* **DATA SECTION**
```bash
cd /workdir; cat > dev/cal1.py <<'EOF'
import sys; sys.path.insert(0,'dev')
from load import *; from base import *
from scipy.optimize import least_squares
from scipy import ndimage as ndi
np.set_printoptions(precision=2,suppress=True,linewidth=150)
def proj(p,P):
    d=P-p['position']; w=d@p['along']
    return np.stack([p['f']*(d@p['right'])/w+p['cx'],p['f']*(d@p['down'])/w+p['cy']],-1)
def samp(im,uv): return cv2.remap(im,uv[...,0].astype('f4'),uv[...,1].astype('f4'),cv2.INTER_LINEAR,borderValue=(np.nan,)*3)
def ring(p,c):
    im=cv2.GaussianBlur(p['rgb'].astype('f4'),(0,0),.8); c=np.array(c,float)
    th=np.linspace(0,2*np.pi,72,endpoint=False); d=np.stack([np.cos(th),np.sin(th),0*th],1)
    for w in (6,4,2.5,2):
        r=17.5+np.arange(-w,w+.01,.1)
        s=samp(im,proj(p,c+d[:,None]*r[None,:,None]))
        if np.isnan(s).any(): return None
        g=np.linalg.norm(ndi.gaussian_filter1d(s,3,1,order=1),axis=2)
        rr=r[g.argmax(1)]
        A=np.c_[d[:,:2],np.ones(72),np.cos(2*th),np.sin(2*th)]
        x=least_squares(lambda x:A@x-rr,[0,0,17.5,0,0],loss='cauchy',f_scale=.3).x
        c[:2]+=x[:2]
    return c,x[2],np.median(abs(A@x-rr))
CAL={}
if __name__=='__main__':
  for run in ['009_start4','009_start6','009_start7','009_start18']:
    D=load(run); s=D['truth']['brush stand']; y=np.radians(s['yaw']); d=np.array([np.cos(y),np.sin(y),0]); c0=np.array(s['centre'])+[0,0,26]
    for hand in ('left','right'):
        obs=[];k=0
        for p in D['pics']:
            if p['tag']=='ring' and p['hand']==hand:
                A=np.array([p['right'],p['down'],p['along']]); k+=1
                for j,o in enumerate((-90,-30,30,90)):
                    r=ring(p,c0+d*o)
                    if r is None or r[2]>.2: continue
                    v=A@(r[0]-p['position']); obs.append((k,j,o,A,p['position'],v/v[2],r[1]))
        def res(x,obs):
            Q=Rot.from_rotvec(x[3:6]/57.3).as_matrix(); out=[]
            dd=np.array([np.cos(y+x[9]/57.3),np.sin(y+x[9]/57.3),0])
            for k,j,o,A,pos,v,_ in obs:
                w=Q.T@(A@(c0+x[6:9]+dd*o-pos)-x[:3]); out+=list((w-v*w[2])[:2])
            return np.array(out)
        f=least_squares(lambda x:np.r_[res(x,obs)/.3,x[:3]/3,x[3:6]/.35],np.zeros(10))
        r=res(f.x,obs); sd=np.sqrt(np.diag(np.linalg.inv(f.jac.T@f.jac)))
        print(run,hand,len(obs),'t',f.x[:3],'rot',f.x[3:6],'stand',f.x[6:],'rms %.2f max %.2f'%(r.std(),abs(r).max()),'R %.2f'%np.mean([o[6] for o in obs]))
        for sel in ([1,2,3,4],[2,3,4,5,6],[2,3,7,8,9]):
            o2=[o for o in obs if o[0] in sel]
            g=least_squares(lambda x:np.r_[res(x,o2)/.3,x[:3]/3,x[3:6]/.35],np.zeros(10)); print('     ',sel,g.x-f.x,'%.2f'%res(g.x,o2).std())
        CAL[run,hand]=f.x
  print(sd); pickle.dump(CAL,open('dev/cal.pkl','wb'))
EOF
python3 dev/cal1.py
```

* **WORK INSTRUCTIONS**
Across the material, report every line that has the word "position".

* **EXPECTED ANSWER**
    d=P-p['position']; w=d@p['along']
                    v=A@(r[0]-p['position']); obs.append((k,j,o,A,p['position'],v/v[2],r[1]))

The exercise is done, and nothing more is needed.